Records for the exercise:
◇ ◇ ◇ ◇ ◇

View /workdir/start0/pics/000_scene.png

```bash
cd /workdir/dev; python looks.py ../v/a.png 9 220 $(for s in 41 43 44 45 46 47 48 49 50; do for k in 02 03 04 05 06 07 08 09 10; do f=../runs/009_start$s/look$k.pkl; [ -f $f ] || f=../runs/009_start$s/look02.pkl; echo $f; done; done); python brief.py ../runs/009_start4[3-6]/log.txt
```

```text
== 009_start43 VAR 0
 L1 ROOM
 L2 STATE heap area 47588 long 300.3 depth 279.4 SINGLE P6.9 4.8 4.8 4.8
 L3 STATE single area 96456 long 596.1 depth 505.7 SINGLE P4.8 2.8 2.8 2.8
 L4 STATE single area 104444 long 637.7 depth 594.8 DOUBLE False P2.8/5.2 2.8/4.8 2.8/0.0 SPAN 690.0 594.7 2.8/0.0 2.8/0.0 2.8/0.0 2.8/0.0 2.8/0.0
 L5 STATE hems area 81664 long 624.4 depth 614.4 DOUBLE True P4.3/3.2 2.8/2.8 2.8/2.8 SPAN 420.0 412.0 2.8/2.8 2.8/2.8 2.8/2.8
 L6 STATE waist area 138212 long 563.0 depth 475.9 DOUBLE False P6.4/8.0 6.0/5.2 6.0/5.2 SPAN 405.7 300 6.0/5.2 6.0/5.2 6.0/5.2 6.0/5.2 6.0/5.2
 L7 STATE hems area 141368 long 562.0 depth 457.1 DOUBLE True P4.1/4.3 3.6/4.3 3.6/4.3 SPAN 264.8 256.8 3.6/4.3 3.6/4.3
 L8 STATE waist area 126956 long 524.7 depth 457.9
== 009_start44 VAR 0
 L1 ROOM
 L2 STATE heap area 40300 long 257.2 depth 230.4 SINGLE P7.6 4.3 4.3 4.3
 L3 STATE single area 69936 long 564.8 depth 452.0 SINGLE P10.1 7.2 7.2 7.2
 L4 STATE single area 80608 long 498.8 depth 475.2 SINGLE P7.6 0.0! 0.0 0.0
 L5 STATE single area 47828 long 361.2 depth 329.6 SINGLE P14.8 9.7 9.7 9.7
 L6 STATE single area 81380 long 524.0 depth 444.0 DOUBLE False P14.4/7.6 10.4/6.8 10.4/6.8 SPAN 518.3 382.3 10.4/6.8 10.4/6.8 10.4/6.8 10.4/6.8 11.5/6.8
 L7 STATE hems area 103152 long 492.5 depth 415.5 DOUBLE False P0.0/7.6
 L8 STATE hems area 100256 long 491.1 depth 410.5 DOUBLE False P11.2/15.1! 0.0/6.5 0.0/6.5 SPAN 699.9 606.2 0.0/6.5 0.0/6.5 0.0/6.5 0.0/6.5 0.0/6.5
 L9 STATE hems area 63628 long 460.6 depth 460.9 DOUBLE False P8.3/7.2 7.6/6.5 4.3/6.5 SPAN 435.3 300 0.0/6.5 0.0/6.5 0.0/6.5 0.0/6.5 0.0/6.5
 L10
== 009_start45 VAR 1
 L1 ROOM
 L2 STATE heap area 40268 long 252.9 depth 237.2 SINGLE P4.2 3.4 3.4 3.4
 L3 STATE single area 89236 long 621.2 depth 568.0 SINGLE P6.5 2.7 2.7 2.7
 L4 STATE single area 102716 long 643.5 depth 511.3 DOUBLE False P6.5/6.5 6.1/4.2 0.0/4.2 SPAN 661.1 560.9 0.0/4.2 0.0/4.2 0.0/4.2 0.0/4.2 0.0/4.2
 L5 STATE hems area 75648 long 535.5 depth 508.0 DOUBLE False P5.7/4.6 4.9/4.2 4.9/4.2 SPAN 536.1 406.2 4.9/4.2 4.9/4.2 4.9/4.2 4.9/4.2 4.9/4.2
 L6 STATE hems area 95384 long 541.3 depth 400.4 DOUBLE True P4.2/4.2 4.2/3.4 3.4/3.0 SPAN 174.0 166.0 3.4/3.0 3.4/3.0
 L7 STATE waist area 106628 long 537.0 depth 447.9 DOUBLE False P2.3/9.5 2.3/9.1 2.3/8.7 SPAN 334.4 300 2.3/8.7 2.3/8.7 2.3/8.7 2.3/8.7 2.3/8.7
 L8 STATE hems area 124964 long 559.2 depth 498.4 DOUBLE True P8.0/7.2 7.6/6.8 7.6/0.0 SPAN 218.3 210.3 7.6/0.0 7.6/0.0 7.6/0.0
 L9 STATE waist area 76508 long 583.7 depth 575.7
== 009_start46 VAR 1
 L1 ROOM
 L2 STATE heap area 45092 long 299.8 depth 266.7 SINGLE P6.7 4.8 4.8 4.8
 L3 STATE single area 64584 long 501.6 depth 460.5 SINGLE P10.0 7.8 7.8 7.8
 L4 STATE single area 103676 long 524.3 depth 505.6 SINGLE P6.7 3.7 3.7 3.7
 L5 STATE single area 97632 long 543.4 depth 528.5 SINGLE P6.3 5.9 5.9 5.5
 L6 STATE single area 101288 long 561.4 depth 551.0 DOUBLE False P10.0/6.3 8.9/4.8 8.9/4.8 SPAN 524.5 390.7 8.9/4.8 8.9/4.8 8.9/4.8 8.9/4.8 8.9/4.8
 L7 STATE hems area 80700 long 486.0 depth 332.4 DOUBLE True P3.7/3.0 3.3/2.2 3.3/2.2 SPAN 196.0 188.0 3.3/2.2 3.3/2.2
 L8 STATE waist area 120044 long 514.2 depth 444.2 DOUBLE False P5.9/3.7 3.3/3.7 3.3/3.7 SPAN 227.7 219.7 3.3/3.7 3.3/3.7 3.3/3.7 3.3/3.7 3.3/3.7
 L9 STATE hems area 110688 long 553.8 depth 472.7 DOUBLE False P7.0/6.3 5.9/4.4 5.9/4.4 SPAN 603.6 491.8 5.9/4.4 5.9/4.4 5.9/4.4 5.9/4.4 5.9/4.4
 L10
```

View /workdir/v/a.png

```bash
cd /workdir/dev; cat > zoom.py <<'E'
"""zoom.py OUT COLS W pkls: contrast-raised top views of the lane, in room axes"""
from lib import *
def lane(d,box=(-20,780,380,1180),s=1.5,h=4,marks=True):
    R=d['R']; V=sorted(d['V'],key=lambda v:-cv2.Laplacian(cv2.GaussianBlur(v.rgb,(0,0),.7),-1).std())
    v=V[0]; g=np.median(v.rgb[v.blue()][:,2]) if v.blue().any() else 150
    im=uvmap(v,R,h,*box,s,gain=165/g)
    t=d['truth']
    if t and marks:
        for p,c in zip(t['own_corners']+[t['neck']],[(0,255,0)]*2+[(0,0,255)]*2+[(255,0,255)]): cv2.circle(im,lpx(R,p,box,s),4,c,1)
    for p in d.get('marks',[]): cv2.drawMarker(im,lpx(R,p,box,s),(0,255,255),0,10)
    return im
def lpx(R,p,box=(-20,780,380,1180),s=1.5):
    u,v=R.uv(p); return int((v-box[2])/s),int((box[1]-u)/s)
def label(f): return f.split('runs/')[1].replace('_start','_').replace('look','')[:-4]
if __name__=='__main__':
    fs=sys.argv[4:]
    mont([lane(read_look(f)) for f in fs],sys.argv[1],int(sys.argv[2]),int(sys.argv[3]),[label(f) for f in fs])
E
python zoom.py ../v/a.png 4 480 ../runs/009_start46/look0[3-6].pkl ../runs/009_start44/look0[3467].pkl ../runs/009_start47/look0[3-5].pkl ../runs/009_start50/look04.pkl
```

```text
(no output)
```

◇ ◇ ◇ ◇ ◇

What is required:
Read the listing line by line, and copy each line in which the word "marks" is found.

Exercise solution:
def lane(d,box=(-20,780,380,1180),s=1.5,h=4,marks=True):
    if t and marks:
    for p in d.get('marks',[]): cv2.drawMarker(im,lpx(R,p,box,s),(0,255,255),0,10)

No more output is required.